Catherine M. Kelly, M.D., from the Sunnybrook Health Sciences Centre in Toronto, and colleagues analyzed data from 2,430 elderly women (66 years or older) with breast cancer who were treated with tamoxifen and a single selective serotonin reuptake inhibitor, most commonly paroxetine, between 1993 and 2005.

The researchers found that 15.4 percent of patients died of breast cancer during a mean follow-up of 2.38 years. After adjusting for several factors, overlapping treatment with tamoxifen and paroxetine was associated with a higher risk of death from breast cancer, and a greater extent of overlap was associated with a greater risk of death.
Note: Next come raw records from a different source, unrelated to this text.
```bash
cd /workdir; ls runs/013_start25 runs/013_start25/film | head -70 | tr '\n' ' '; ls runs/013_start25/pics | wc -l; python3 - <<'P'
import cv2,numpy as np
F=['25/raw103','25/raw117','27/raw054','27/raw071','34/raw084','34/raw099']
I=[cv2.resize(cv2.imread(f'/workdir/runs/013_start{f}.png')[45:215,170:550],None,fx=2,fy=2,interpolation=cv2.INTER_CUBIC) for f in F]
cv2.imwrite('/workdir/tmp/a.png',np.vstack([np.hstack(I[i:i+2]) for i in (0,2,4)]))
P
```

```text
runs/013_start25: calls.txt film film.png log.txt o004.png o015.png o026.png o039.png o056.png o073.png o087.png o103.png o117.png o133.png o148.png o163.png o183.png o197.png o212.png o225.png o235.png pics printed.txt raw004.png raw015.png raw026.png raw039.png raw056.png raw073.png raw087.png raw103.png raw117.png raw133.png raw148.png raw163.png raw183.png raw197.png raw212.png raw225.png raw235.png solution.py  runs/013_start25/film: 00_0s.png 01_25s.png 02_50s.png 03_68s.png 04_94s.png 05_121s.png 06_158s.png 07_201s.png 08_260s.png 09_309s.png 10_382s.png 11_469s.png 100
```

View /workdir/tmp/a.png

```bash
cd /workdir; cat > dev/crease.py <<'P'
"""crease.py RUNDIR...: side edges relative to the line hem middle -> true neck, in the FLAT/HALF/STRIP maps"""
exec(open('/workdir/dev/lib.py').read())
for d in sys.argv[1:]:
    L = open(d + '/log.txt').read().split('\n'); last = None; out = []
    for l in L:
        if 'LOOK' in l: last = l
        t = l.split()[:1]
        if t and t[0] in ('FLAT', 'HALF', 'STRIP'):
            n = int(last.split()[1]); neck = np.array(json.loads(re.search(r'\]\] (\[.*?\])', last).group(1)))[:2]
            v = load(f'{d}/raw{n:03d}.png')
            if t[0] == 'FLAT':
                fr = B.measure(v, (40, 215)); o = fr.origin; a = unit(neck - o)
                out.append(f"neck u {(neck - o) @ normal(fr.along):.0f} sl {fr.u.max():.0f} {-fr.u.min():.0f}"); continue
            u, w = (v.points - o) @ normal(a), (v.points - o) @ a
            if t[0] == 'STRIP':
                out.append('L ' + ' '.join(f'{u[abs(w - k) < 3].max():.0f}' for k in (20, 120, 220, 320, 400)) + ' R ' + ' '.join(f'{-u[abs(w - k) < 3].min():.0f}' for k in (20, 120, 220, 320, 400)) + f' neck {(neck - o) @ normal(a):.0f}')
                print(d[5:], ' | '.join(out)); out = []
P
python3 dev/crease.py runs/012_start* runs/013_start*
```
For the median overlap of 41 percent, the authors estimated that there would be one additional breast cancer death for every 19.7 patients within five years of stopping tamoxifen treatment.

"Paroxetine use during tamoxifen treatment is associated with an increased risk of death from breast cancer, supporting the hypothesis that paroxetine can reduce or abolish the benefit of tamoxifen in women with breast cancer," Kelly and colleagues conclude. "This observation is consistent with the critical role of CYP2D6 in the metabolic activation of tamoxifen, and highlights a drug interaction that is extremely common, widely underappreciated and uniformly avoidable."